Запальчивость, с которой было выдвинуто это, в общем-то, вполне логичное предположение, показалась мне чрезмерной, и я на правах старшего товарища счел за благо несколько остудить Лизаветин пыл.
— А вот в этом я не уверен.
— Виталий Витальевич! — возмутилась моя сотрудница. — Позвольте мне как женщине иметь свое суждение! Между мамой и дочкой всегда есть особая биологическая связь.
На щеках у Лизаветы вновь выступил горячечный румянец. Нет, девушка явно перетрудилась с попытками дисминуизации, подумал я и спорить больше не стал.
— Как бы то ни было, — сказал я вслух, — при чтении этой сцены мне сразу показалось, что всю ночную мелодраму Ниночка с мамой разыграли в четыре руки.
— А может быть, и полковник тоже был в курсе дела? — предположила Лизавета.
— Нет, — твердо возразил я, — это исключено.

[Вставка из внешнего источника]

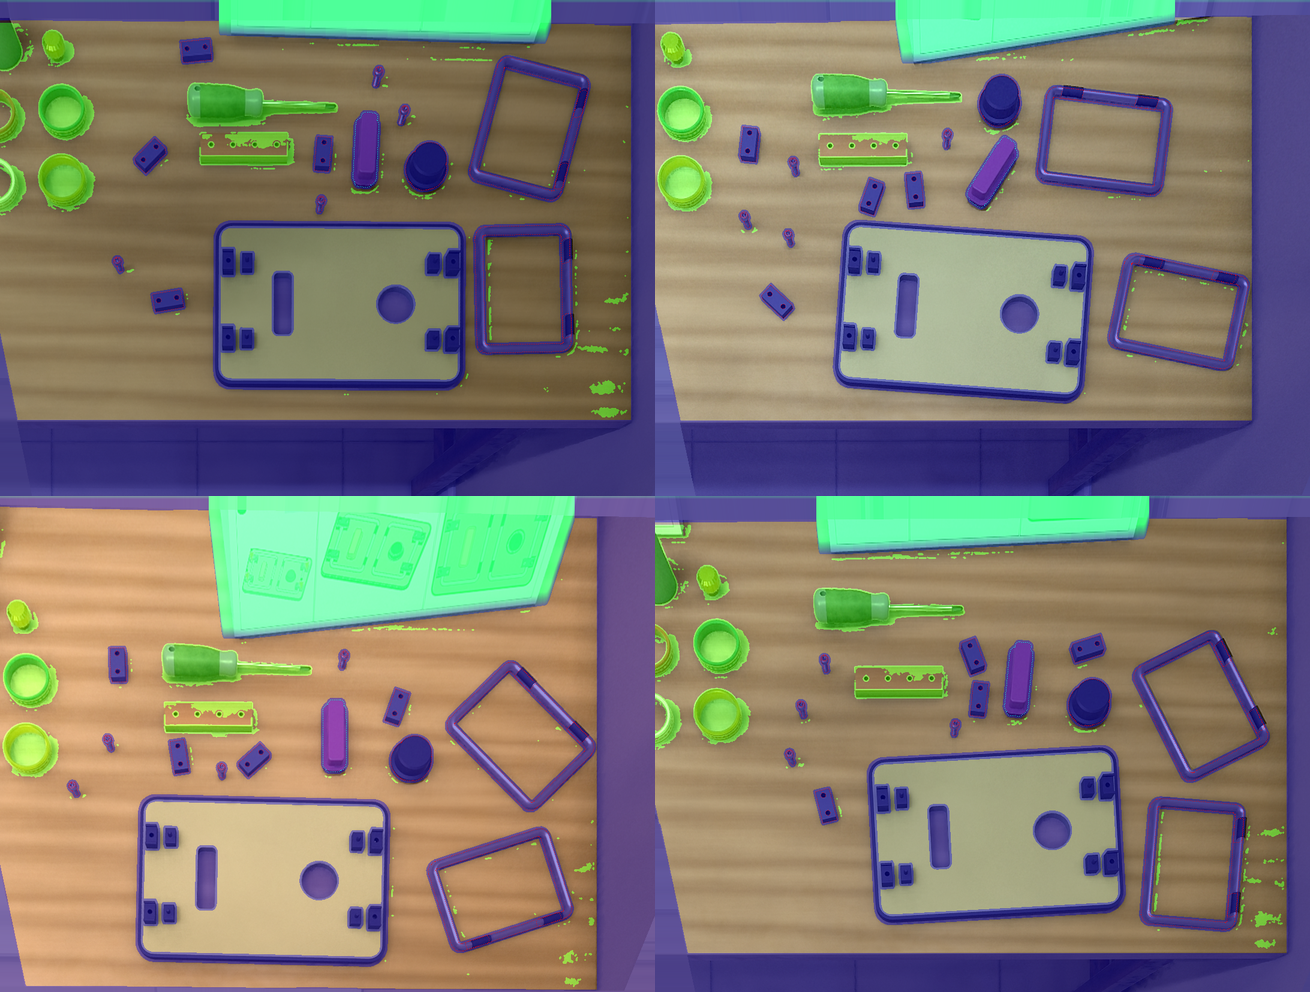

Полковнику нельзя было рассказывать правду — по крайней мере, в ту ночь. Во-первых, он должен был буйствовать натурально, чтобы ночной гость ничего не заподозрил, а во-вторых — ему еще предстояло заявить в милицию о пропаже дочери и сделать это так, чтобы там прониклись его бедой. Сыграть такую роль, зная, что на самом-то деле с Ниночкой ничего не случилось, смог бы лишь великий трагический актер. Эта задача полковнику не по плечу. Даже генерал армии с нею не справится.
— Да, наверно, вы правы, — задумчиво произнесла Лизавета. — Хотя возможны варианты.
— Например?
— Откуда мы знаем, что полковник бесился натурально? Это Огибахин так пишет, но он же был в панике и наверняка обмочил штаны. Потому и поверил.
— А следователь? Почему поверил следователь? Убитых горем отцов он видел наверняка не однажды. Почему же он позволил лапшу себе на уши вешать? Тоже в панике был?
— Нет, не в панике! — дерзко отвечала Лизавета. — Следователь был не в панике. Он был В КУРСЕ.
Тут-то я ее, торопыгу, и поймал.
— Нет, голубушка! Если бы следователь был в курсе дела, разве он дал бы своему клиенту убежать из СИЗО? Не с собакой бы его тогда искали, а с пылесосом.
— Да, наверно, где-то вы правы, — неохотно согласилась Ли-завета.
— Разумеется, прав. И не где-то, а именно здесь. Вопрос в другом: зачем был устроен весь этот спектакль? Чего, собственно, Ниночка добивалась?